July 21, 2017 9:16 pm Published by Leave your thoughts

Like it or not, our physical abilities change as we age. Vision begins to blur and joints begin to ache. Once-simple tasks like taking out the garbage, emptying the dishwasher or even taking a shower can become increasingly arduous.

However, not everyone living in the same home is likely to have the same needs, especially those in multi-generational households. These are the homes that can benefit the most from “universal design.”

It doesn’t matter if you’re young or old, tall or short, healthy or hindered with a disability. Universal design can enhance comfort and convenience, enabling everyone to enjoy the same home even if — and when — their needs change.

Luckily, there are many aspects of universal design that are relatively simple to implement. Hillsborough NC Builder Collins Design-Build offers four areas in which this design concept can benefit virtually any home:

Bathrooms. Because a large portion of in-home accidents occur here, universal design can be critical.

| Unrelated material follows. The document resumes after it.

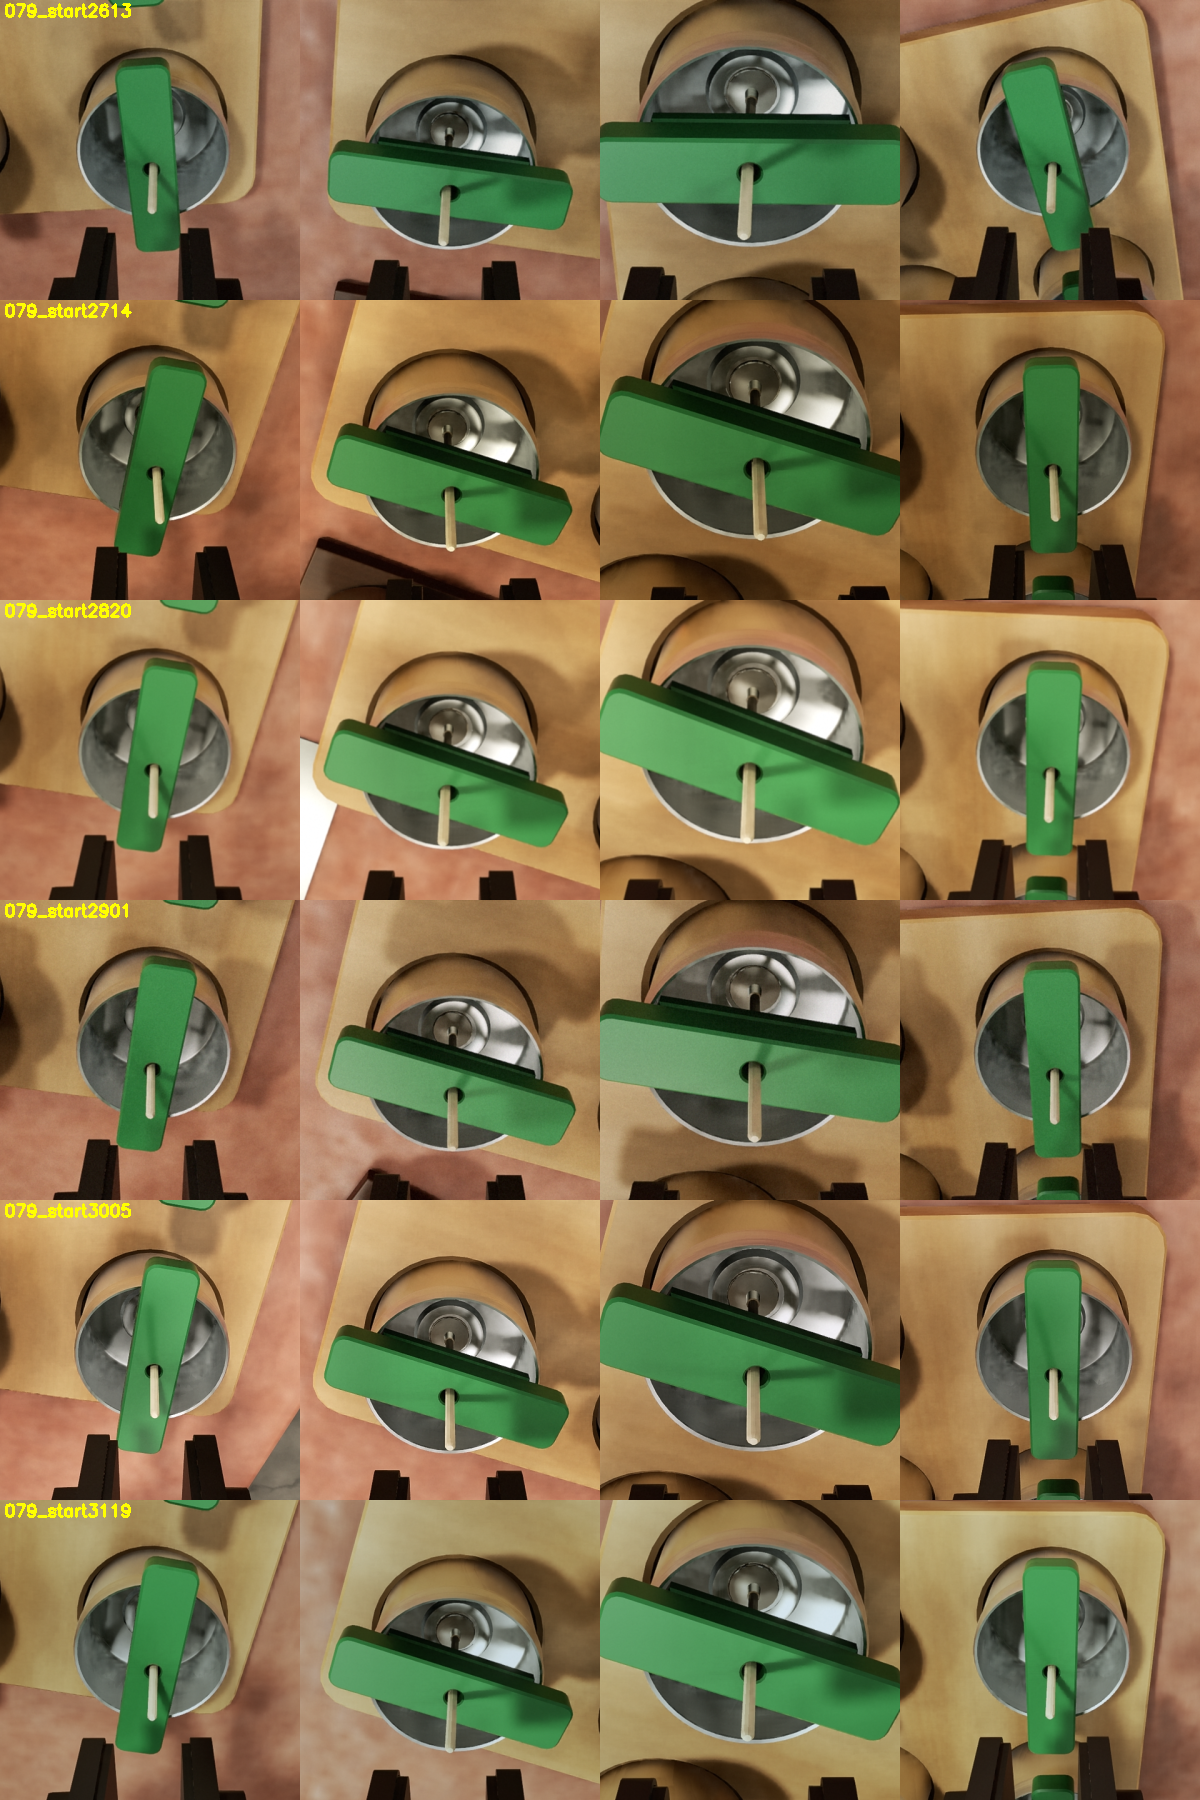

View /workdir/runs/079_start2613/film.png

  • Adding non-slip flooring and a grab bar in the shower can dramatically lower the risk of falls.
  • Elevating soap holders and shower ledges will reduce the need to constantly bend over.
  • Creating a barrier-free entry into the shower can make a world of difference for anyone with mobility concerns.

Kitchens. The general concept of universal design in the kitchen is to improve visibility and access.

  • Under-cabinet lights can add both functionality and beauty to a kitchen.
  • Lever-style cabinet handles are easier to grasp than knobs, especially for those who have arthritis.
  • Sliding shelves within deep floor-level cabinets significantly improve access to hard-to-reach areas, plus, they allow for a more efficient use of space.
  • Elevated, neutral-colored countertops make items easier to see, as opposed to countertops with busier patterns that can sometimes camouflage items.

Doors. For those who aren’t physically challenged, doors and doorways are not typically a concern. But for those who have mobility issues, many types of doors can be difficult — and dangerous — to navigate.

  • Pocket doors and barn doors are among the hottest design trends, and they are also much easier to open than traditional hinged doors.
  • Wider doorways and hallways can better accommodate large strollers or wheelchairs, allowing everyone to move more easily from room to room, and in and out of the house. Experts recommend 36-inch wide doors and 42-inch wide halls and stairways.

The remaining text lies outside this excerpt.